A smile came to the Doctor’s face at this. He too stood up, and shook Steven’s hand heartily.

“I’m glad to hear it, my boy!” He beamed. “Very glad to hear it.”

The Doctor chuckled in his customary sprightly way, and patted Steven on the back.

“I suppose this means we’re friends again, hmm?” The Doctor queried.

“Of course we are,” Steven replied. “I hope we always were. Every friendship goes through a rough patch here and there. Maybe some clouds will always hang over our heads…” He thought of Sara and Katarina with a pang, “but we’ve got to try to muddle through, anyway.”

“A wise attitude, young man,” the Doctor’s eyes were sympathetic. “And now you have something to look forward to, hmm?

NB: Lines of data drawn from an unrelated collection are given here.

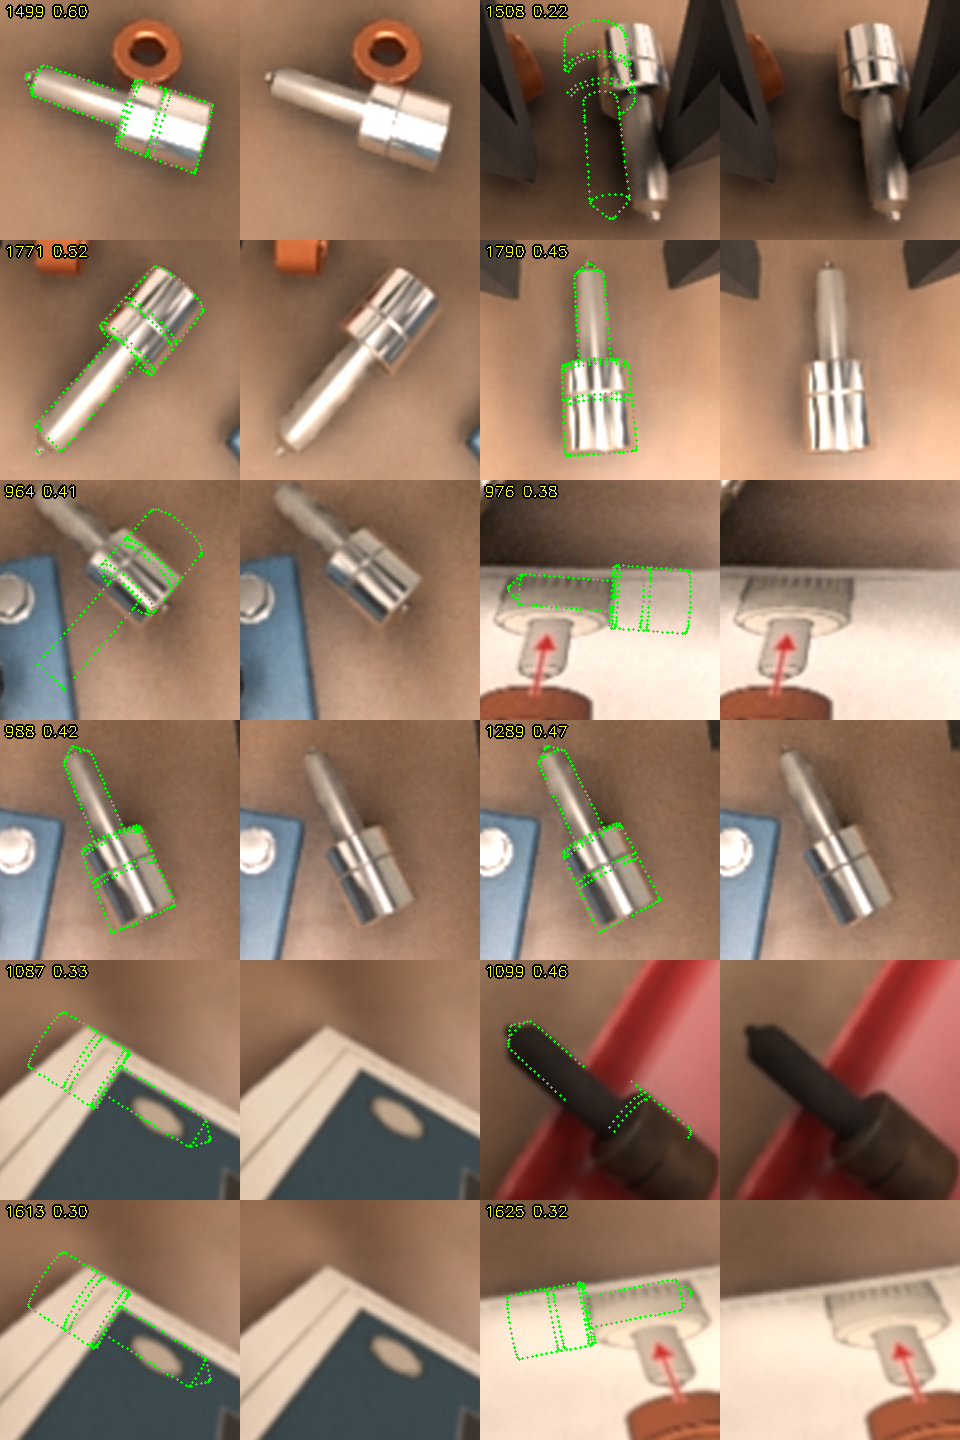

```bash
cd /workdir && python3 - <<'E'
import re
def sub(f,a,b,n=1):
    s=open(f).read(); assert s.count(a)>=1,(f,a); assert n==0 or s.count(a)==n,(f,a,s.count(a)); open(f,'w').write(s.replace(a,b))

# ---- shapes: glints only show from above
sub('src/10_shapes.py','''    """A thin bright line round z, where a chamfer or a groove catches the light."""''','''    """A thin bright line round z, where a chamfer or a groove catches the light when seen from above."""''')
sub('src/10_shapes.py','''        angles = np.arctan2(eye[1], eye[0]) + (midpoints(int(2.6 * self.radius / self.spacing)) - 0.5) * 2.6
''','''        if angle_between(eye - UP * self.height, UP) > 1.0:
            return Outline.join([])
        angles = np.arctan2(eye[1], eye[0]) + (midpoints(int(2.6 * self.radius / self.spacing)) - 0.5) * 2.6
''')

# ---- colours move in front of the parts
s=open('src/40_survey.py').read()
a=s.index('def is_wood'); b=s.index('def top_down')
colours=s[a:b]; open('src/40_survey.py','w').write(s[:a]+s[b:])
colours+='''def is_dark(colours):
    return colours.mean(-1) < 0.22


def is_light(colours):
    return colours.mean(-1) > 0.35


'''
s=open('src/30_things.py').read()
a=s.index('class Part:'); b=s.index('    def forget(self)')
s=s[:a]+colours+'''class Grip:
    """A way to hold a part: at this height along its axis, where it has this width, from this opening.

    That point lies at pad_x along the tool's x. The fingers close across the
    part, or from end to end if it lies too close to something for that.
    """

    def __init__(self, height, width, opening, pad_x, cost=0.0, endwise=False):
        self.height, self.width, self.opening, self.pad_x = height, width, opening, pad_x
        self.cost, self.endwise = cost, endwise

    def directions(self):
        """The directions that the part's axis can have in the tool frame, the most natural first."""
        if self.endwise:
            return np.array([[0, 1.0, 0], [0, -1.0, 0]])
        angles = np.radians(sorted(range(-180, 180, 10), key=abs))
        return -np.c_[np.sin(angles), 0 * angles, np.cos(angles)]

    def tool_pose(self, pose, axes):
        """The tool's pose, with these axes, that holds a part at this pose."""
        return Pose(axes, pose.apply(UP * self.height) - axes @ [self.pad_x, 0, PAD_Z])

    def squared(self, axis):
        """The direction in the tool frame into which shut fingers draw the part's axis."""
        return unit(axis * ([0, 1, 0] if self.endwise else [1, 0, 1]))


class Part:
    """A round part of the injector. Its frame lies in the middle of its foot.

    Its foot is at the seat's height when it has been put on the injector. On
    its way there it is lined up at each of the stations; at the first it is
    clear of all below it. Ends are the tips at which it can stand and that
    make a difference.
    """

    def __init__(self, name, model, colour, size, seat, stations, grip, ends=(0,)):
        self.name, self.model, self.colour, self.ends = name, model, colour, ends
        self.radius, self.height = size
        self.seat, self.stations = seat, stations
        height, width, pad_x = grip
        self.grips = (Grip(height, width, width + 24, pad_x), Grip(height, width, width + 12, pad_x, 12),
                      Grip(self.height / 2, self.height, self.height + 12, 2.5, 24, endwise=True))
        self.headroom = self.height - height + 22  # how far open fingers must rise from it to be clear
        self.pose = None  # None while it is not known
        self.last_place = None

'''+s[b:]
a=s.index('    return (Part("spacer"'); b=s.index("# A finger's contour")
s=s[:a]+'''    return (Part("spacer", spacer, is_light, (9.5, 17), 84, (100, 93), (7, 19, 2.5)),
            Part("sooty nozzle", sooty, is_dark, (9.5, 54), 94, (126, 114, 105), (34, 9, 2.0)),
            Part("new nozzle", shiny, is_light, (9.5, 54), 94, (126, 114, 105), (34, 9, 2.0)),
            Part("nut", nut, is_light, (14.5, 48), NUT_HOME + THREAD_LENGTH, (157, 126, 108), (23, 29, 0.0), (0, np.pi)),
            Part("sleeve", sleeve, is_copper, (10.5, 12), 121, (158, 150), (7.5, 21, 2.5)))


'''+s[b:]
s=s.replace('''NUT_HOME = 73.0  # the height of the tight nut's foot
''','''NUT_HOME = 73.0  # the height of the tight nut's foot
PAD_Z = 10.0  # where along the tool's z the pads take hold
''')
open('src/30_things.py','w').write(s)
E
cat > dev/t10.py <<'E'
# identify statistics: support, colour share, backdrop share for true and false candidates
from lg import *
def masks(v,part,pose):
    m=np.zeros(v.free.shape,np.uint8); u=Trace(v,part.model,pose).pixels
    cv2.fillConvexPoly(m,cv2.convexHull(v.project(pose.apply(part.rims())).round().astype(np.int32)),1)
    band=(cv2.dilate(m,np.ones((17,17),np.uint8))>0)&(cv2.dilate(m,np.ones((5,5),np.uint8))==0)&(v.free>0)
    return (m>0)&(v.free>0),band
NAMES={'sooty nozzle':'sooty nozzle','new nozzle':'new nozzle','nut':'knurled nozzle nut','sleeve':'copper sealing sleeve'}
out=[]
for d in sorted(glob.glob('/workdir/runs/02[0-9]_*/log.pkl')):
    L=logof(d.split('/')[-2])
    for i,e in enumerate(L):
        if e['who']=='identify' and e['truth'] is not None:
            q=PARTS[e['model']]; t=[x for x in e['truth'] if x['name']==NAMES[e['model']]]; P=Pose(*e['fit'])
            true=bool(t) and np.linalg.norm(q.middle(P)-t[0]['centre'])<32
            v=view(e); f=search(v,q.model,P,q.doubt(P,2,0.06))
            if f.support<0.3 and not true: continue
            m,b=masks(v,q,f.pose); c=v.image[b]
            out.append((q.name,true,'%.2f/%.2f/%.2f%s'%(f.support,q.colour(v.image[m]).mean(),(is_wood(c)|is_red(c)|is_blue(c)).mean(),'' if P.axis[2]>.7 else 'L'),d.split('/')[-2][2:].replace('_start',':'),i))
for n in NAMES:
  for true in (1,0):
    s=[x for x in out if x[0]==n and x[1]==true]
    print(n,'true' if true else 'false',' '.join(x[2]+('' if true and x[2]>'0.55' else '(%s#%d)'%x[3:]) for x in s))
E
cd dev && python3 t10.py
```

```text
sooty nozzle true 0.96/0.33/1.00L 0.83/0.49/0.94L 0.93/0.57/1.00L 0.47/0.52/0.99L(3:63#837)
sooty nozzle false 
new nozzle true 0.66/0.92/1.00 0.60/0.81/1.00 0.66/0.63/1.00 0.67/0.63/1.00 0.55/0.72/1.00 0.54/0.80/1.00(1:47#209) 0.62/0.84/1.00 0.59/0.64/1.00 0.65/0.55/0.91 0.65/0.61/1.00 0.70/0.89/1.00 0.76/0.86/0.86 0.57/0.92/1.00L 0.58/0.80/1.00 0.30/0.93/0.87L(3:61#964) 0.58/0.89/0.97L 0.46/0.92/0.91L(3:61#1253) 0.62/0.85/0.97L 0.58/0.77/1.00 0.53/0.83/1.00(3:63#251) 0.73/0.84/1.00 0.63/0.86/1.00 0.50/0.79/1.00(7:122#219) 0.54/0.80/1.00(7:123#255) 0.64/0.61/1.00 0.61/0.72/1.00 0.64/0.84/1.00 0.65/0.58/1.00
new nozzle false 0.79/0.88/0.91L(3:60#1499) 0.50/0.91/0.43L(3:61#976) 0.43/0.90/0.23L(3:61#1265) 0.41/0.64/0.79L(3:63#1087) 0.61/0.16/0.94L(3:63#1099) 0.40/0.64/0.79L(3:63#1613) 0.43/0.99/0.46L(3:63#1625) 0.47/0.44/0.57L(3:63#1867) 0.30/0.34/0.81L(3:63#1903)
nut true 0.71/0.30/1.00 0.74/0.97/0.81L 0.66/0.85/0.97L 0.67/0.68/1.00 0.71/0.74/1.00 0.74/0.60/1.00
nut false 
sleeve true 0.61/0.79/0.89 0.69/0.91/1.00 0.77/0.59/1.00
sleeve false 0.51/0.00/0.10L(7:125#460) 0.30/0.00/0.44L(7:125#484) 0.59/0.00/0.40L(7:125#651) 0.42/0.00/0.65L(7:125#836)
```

We can start your first lesson as soon as Dodo is settled, if you like.”

“Dodo!” Steven said, suddenly remembering. “Where is she? You didn’t just let her wander off on her own, did you? I once got lost in those corridors for hours!”

The Doctor chuckled again. “I left her in the library, I’m sure she’s quite all right, there’s very little trouble she could get into there. Or was it the Wardrobe Room? Hmm… oh dear…”

The Doctor put his hand to his chin, and muttered distractedly as he drifted out of Steven’s room, and began looking up and down the corridors calling out for ‘Miss Chaplet’.

Steven rolled his eyes. Well, things certainly were back to normal… or at least, what passed for normal aboard the TARDIS. He didn’t know if he could be really happy here again. He didn’t know how long it would last if he ever did manage it. But now, at least, he knew he still had friends. And maybe, for a while, that would be all right.